At 05:08 PM 3/29/2005, Roy T.Fielding wrote:
>On Mar 29, 2005, at 1:36 PM, William A. Rowe, Jr. wrote
>
>Bill, why don't you just fix whatever it is that you think of as
>broken rather than send negative votes?

The last release simply came to quickly between announce of the
intent and the tarball.  As I say they most *all* are fixed now,
and were fixed the evening before the tarball was expected to have
been rolled.

except for apr-iconv which the few commentors are at disagreement.
I stopped to explain the right solution to the apr@ list, which 
I will then commit tomorrow barring any reasonable objections.

So plan is patch Wednesday afternoon, tar and vote on apr for the
apr-iconv release.  Release as early as Thursday if we have 3+1's
and httpd will have a new release to roll into 2.1.(5?)

>If you think this is a showstopper, then I have no problem removing
>win32 from the list of supported platforms for Apache httpd -- in my
>opinion, that community of users is too lazy to support their own
>platform and we (as a project) cannot continue to rely on one person
>to do all of the necessary work to keep it up to date.

Little disagreement here but perhaps overreacting.  If this is your
wish propose it for a vote.

>I see no reason to treat Win32 as any more significant than Irix, 
>at least not until we have a group of dedicated developers who care 
>enough about that platform to keep up with its never-ending baggage 
>of broken system libraries and compilers.

Wholeheartedly agree.  While I see enough traffic to know that many
build on Win32 (for ssl, or module development, or whatever), but
we know we don't see traffic to this list of other Win32 folks
contributing.  I can count on one hand how many Win32-centric
contributors there are to httpd + apr, and on two hands how many 
have become proficient at 'stubbing in' new modules into the win32 
build.

I was pleasantly shocked and amazed in the cli-dev community to find
a user who pointed out an issue, and then, proposed the fix!  This
is reassuring, perhaps the developers on the mod_aspdotnet side will
find it productive to offer httpd code fixes back to our project
when they discover httpd bugs.  There are now about three not-Bill's 
contribute some diagnostics of the source code along with their problem 
reports.  I hope several will stick around to become project members 
over the next few months.

I just wonder if, as a % of users, are the Win32 users really that
less contributing than, say linux users?  Count the total number 
of folks running a linux server, divide by the number who have 
posted some code contribution to [EMAIL PROTECTED]  Do the same for Win32.
I'd suspect the difference isn't as great as you might imagine.

>It terms of technical issues, APR has no business shipping an
>implementation of iconv and I don't care if whatever is in that
>directory can't compile -- if it isn't supported, then delete iconv
>from APR and let people install it separately.

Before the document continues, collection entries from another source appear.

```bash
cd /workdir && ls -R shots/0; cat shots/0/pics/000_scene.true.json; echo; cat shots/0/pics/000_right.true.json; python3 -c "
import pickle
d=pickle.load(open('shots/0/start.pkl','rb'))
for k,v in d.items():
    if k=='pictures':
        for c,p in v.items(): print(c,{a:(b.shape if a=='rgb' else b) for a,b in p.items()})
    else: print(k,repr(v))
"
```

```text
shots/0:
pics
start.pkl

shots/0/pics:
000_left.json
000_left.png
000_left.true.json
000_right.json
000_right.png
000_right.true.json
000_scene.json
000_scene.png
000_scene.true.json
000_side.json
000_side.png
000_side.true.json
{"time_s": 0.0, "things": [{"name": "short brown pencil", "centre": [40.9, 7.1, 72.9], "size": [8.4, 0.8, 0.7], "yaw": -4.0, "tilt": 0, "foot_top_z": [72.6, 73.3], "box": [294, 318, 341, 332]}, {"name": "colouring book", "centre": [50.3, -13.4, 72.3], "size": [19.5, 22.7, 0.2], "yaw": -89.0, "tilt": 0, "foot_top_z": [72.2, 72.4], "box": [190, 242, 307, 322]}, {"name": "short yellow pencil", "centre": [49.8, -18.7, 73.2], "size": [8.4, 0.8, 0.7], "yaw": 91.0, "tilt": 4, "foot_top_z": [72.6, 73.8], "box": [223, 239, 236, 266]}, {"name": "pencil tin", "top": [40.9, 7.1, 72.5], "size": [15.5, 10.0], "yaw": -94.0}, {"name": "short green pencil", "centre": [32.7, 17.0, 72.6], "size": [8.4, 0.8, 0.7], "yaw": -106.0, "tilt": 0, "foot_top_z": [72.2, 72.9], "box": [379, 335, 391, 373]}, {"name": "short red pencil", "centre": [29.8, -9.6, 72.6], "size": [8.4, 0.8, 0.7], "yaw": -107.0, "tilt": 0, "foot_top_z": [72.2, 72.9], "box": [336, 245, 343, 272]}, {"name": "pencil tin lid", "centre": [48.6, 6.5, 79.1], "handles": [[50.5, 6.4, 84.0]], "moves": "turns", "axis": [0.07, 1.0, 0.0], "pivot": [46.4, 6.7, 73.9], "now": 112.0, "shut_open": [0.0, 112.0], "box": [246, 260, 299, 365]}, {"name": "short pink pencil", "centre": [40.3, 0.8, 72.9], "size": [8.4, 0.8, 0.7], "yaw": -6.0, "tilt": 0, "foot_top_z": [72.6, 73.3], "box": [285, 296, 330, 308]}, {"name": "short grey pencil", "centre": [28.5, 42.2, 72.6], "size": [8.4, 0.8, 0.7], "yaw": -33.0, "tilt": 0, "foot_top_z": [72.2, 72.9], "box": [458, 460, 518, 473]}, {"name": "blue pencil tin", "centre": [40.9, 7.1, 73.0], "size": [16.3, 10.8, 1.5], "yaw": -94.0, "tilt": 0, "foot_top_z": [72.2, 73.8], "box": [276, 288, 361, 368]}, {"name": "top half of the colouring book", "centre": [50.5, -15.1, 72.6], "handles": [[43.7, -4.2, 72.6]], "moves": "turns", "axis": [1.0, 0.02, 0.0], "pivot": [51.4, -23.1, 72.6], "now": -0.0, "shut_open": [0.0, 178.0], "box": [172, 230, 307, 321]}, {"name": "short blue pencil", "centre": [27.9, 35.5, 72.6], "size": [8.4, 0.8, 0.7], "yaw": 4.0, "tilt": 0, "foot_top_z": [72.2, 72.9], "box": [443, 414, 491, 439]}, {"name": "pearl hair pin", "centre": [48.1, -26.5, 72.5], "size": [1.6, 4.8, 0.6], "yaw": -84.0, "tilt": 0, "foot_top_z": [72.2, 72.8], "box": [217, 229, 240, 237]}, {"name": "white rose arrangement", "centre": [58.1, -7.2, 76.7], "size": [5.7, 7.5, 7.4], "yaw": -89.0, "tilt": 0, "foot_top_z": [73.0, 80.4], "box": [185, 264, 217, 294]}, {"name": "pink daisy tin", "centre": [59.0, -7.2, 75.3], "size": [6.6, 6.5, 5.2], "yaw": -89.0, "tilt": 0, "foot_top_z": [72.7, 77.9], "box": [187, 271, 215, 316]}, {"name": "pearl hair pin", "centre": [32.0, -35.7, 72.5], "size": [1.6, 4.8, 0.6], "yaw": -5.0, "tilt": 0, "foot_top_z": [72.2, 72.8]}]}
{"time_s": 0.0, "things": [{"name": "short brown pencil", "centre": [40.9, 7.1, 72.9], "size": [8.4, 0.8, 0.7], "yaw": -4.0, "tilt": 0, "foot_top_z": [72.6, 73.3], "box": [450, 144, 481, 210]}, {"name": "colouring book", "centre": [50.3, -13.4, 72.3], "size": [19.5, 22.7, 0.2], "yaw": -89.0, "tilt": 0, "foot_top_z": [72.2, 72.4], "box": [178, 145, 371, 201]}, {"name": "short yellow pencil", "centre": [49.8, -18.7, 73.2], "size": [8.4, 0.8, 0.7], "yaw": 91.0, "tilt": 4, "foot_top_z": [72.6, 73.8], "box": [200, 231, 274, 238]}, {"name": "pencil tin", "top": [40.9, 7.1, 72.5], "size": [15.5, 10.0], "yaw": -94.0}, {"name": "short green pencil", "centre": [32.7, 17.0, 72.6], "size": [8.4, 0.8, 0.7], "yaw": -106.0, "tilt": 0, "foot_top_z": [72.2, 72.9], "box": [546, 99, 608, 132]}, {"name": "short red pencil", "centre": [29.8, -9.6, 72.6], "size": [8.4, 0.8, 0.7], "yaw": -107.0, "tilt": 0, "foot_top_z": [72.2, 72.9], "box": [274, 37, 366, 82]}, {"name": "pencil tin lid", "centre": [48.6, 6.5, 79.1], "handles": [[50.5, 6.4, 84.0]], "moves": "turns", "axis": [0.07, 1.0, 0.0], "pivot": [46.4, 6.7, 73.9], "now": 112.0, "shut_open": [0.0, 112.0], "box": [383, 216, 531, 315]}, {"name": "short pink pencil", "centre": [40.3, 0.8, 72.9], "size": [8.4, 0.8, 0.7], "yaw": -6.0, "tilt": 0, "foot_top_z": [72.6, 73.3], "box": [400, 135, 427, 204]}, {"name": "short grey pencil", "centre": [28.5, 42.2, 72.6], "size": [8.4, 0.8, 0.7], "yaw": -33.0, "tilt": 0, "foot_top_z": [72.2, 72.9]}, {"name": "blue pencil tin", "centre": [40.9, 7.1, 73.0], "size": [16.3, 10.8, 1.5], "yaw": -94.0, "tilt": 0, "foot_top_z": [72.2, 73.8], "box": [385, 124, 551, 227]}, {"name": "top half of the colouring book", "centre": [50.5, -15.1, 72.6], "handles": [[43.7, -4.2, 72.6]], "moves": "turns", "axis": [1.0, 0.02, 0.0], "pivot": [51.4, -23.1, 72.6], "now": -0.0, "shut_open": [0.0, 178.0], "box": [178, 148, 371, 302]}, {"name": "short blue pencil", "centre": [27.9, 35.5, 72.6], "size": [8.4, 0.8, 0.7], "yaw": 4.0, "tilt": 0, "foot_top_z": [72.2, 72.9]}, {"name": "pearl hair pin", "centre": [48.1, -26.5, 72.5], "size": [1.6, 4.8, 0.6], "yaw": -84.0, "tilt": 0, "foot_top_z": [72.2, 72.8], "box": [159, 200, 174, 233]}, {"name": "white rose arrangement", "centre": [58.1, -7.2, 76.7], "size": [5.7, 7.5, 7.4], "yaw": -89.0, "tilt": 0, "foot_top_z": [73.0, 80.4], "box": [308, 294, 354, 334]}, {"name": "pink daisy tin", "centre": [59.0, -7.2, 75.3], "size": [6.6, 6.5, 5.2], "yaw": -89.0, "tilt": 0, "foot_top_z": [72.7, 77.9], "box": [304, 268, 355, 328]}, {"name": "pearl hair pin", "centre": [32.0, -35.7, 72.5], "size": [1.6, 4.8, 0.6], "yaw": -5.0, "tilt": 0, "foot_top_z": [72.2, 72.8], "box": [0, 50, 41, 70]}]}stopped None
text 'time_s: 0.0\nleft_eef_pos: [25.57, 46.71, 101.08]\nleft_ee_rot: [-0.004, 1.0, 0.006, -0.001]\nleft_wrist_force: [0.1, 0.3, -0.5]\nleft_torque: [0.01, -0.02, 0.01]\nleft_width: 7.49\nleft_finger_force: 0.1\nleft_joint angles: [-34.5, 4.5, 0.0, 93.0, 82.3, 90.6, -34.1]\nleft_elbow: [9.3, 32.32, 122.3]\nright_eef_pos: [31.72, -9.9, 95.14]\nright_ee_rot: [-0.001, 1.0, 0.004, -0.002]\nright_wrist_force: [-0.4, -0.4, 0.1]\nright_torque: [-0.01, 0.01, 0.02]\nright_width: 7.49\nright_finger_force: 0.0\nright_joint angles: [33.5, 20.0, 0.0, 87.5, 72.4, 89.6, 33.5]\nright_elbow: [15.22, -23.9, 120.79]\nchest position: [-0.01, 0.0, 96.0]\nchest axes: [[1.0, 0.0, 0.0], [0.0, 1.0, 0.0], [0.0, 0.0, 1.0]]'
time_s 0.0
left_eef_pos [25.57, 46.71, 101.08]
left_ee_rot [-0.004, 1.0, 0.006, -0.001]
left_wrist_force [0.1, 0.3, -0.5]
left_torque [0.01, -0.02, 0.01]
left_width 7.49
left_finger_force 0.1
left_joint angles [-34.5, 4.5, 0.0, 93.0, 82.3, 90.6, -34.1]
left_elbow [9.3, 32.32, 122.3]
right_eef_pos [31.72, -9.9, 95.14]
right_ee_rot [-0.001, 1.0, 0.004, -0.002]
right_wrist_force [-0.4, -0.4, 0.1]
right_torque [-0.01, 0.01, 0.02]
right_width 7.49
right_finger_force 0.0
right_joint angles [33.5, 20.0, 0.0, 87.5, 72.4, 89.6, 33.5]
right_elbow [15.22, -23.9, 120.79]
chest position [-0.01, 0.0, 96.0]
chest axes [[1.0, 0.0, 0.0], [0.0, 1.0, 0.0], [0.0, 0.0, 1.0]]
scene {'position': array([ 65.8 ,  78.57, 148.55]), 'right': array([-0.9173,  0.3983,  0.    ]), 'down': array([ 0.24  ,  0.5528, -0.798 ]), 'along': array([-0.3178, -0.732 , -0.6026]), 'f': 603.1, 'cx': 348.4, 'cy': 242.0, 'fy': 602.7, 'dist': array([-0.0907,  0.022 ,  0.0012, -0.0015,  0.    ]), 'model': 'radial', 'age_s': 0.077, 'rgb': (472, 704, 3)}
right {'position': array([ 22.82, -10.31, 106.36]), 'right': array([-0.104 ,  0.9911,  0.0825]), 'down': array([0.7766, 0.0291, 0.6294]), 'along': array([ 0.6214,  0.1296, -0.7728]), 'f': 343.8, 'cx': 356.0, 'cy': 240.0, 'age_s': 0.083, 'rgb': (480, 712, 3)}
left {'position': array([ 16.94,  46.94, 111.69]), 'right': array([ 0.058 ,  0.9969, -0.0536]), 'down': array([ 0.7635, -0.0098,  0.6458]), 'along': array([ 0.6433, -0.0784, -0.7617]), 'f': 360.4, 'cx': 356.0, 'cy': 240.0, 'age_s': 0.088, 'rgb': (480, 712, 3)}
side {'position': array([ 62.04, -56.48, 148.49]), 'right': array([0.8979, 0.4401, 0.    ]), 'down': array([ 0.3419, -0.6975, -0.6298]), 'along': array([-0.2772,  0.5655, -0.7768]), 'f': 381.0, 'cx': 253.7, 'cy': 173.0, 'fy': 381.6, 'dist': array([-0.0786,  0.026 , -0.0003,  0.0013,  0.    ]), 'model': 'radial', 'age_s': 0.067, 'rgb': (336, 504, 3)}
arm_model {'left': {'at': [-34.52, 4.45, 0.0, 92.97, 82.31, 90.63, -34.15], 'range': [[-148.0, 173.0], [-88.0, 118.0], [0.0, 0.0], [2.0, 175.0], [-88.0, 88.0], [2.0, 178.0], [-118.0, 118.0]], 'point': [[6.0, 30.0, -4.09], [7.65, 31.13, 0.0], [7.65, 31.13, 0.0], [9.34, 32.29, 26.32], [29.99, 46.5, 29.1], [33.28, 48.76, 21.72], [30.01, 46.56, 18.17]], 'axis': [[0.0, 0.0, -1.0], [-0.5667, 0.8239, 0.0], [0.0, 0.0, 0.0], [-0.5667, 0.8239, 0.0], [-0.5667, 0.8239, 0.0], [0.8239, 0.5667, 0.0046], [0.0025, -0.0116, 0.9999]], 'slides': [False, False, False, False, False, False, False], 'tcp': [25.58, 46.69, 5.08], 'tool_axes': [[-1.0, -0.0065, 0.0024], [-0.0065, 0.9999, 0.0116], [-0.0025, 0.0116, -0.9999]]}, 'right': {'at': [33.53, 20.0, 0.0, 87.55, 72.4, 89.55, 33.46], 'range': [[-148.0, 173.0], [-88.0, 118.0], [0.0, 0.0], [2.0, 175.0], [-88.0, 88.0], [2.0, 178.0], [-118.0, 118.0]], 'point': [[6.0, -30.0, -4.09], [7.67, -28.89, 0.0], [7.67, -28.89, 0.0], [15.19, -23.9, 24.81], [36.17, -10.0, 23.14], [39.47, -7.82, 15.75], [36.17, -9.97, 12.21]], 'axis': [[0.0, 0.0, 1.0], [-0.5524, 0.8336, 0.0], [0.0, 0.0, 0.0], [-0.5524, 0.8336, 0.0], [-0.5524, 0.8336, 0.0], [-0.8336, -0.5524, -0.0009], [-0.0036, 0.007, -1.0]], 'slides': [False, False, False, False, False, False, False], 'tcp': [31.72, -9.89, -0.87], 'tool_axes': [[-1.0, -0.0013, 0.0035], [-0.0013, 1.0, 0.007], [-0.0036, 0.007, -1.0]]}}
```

I agree, and propose we remove pcre (from 2.0), regex (from 1.3)
and expat (from apr).  It doesn't mean we can't/won't provide the
binary builds, built from the current stable release provided by 
those projects, when appropriate.  Just as we do today for zlib 
(on win32, we ship the library built from zlib 1.1.4 src.)

But these don't belong in our tree.  Any disagreement?

I would also propose we drop apr_xlate and mod_charset_lite if the 
only way to support this is GNU iconv, which incompatible with the 
ASL.  However, as I mention I'm looking for some traction for
a supported BSD-licensed version.  FreeBSD has a new platform
maintainer for that package, the newlib folks adopted it, so I'm
hoping a community can be reformed around that code.